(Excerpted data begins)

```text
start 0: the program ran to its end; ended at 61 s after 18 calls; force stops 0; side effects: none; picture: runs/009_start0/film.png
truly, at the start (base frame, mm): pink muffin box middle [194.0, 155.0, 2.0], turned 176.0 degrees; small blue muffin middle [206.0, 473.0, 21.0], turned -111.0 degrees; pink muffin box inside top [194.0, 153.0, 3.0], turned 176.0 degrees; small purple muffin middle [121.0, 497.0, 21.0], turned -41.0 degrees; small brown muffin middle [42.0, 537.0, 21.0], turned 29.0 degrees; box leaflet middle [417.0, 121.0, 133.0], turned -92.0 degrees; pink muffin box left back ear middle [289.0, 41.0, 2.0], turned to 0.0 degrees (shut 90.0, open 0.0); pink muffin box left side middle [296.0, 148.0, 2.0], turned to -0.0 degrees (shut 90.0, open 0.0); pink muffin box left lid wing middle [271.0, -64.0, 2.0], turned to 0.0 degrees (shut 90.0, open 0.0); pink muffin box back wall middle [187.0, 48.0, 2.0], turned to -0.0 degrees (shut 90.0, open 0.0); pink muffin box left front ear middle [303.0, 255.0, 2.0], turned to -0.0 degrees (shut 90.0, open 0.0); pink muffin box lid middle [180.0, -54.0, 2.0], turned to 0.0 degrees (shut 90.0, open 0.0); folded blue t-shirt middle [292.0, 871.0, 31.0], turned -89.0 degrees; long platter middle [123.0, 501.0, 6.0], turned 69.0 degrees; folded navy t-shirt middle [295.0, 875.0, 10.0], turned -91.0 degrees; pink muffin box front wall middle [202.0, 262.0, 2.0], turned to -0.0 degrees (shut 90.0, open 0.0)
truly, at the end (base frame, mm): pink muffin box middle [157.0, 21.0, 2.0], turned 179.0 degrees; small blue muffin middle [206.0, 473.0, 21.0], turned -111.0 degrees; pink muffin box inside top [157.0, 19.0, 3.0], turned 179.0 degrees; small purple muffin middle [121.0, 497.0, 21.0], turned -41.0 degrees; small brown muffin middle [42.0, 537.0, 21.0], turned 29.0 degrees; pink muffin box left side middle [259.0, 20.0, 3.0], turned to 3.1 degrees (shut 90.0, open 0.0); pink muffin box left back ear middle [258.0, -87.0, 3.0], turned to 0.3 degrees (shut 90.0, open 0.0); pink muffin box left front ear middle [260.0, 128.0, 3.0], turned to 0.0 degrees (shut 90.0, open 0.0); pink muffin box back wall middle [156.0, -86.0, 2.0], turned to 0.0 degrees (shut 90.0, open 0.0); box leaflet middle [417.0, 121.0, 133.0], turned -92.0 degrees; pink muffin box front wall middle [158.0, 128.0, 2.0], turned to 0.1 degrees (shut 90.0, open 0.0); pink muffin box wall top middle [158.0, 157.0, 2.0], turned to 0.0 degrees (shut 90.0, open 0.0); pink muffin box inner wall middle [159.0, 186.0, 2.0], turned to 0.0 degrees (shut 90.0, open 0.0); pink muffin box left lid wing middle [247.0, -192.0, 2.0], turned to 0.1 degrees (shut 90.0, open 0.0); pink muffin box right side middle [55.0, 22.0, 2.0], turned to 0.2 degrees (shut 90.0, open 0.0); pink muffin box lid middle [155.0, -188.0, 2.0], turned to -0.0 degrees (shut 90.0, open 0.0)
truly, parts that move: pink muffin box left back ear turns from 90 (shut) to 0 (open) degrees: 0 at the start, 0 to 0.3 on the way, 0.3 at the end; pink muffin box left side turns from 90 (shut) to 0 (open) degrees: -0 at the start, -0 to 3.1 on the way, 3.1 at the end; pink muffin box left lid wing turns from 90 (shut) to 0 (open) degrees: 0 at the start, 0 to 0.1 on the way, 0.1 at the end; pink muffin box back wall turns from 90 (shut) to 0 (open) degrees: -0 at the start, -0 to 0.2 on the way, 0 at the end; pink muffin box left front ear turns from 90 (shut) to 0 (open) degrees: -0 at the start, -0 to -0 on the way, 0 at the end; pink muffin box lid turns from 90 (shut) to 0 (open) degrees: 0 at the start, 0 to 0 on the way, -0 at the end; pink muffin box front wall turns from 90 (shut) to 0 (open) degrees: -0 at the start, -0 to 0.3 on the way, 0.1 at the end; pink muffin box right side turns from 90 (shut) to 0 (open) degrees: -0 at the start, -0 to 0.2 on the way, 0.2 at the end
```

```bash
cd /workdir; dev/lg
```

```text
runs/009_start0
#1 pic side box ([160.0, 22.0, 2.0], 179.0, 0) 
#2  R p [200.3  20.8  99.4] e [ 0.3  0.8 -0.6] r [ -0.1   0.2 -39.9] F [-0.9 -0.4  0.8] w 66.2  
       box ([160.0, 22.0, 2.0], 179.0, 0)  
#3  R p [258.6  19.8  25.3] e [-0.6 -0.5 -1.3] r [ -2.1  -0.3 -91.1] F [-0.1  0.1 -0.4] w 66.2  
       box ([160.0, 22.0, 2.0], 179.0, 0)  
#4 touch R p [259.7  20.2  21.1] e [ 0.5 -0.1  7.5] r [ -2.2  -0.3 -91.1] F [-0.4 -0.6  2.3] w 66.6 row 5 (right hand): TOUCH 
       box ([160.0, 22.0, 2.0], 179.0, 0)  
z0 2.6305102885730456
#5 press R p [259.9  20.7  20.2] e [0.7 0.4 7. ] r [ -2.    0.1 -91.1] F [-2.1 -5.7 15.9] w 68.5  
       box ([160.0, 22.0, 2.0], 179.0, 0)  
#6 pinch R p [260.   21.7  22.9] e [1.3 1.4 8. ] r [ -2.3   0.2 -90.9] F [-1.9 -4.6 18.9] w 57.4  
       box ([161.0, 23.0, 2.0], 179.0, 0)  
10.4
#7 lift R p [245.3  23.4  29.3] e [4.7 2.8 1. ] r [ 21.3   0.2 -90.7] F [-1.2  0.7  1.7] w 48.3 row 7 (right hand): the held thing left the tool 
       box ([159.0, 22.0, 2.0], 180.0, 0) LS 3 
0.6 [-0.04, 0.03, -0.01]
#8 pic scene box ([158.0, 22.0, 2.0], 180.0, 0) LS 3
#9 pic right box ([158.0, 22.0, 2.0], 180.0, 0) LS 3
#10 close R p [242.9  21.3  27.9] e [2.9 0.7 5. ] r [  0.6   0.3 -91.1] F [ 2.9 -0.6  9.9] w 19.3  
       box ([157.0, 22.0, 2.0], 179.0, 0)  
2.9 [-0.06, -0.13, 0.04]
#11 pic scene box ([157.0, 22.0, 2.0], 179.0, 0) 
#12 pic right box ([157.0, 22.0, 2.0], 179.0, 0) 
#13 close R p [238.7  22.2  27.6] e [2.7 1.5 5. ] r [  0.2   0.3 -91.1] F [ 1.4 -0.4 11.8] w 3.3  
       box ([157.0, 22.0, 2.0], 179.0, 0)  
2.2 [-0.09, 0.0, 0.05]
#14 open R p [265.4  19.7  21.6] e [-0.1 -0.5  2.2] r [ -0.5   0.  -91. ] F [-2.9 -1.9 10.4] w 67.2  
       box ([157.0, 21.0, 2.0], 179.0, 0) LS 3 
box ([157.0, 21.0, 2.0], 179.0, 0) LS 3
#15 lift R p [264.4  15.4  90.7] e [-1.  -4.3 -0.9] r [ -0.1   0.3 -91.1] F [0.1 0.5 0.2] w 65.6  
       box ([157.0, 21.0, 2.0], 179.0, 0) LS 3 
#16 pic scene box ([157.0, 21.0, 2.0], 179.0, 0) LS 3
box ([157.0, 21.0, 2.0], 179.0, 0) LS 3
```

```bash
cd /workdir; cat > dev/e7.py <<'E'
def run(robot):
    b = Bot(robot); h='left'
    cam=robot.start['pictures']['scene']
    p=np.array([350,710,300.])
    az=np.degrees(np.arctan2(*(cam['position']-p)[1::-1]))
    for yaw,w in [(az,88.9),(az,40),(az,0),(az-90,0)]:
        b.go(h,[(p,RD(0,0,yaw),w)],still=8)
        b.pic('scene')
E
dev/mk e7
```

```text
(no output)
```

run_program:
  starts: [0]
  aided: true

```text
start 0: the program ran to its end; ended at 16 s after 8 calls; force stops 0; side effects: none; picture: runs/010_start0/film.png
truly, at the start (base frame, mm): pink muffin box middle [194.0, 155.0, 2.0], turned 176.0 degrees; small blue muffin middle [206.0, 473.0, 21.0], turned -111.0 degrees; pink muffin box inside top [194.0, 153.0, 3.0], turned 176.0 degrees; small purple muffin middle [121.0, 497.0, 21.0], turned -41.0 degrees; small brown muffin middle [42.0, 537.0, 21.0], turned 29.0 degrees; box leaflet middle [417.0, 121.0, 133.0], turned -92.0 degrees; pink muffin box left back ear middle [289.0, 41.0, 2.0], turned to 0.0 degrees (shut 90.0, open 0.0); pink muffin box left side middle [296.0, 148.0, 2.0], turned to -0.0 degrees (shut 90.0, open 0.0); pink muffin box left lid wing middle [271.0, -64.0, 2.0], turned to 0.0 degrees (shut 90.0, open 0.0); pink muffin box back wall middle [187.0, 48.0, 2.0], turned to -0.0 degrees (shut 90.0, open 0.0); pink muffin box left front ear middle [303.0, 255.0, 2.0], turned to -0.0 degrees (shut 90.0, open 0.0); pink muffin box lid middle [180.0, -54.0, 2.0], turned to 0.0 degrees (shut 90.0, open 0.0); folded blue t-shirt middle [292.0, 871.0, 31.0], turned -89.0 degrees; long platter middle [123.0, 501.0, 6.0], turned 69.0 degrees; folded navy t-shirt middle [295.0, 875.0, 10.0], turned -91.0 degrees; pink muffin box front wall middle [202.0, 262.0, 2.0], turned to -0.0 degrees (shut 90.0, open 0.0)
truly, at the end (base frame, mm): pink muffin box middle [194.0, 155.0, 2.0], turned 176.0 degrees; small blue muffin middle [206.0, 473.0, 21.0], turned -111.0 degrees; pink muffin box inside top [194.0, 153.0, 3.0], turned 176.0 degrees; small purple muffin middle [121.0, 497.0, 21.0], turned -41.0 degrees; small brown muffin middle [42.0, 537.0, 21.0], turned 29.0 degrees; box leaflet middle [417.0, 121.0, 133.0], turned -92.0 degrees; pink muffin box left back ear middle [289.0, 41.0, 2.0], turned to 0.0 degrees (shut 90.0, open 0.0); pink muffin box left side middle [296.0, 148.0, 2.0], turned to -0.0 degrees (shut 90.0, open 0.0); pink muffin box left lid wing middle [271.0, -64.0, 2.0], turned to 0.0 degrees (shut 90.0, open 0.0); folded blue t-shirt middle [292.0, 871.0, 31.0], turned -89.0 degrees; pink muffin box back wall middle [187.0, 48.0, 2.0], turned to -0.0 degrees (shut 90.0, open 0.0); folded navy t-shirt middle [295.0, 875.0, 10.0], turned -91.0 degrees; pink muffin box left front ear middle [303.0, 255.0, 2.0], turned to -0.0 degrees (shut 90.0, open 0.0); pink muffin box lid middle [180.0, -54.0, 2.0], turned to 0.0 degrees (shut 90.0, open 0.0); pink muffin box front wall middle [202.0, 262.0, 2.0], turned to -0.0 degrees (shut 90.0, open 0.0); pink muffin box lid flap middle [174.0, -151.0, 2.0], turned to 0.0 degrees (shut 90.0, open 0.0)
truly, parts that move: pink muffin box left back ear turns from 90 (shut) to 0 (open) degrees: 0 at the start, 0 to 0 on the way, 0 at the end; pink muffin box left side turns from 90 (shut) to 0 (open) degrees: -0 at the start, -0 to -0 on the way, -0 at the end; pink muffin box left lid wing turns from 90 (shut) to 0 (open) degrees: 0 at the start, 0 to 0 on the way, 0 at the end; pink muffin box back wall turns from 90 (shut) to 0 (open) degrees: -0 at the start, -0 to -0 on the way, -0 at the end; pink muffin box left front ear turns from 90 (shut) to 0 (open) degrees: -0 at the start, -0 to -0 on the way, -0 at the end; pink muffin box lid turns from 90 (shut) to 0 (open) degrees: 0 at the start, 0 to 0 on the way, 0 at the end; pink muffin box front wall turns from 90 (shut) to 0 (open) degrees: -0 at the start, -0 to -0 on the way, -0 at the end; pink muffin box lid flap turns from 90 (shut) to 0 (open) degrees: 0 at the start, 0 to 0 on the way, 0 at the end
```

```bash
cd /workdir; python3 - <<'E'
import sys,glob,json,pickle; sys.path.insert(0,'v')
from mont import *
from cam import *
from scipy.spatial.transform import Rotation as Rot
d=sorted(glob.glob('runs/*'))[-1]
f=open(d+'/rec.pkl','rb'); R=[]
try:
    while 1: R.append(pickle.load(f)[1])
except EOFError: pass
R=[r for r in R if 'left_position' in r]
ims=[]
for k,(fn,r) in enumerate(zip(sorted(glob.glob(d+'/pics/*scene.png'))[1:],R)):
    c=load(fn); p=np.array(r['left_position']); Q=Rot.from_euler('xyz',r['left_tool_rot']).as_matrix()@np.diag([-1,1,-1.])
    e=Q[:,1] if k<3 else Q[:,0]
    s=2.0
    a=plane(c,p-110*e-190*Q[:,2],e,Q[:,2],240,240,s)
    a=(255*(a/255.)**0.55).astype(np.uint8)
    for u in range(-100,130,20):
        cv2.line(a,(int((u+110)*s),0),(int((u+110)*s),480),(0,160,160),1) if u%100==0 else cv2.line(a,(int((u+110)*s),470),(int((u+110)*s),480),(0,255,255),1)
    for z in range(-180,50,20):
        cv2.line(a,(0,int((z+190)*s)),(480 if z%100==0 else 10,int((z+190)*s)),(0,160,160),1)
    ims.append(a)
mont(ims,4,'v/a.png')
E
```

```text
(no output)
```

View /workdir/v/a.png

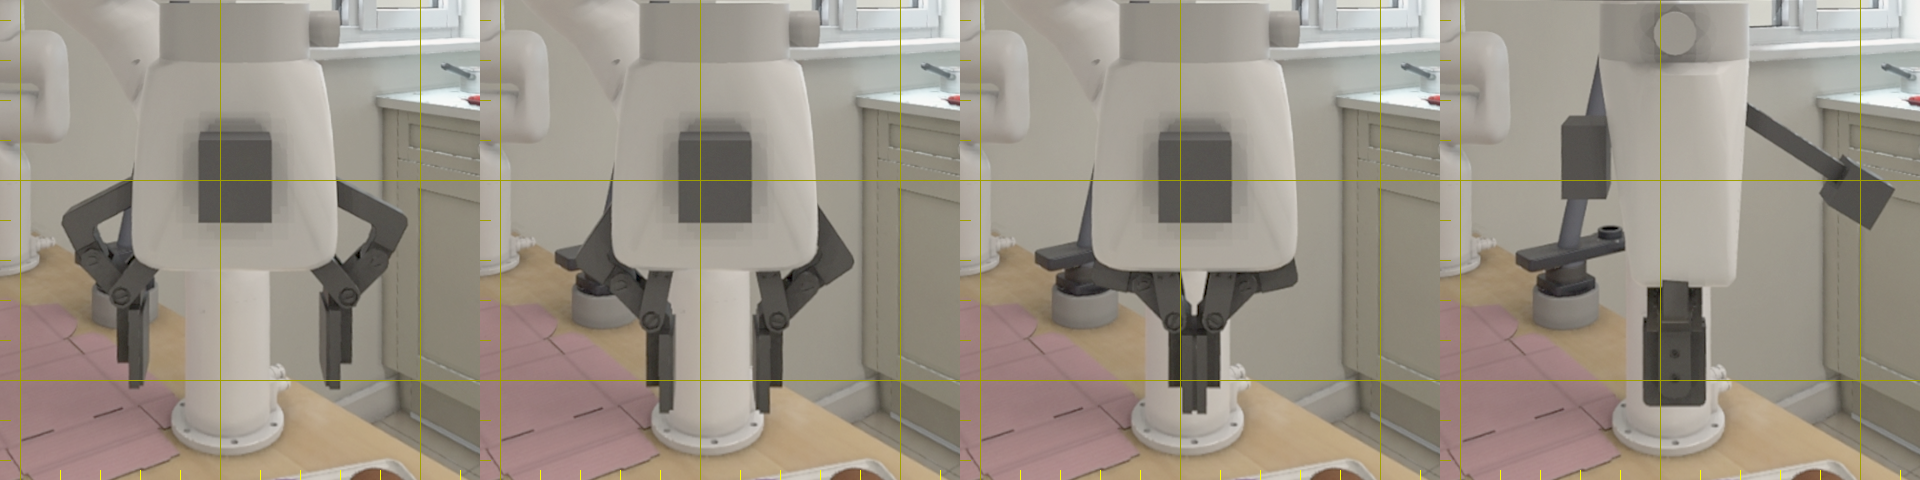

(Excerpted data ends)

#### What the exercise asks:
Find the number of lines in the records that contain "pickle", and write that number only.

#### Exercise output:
2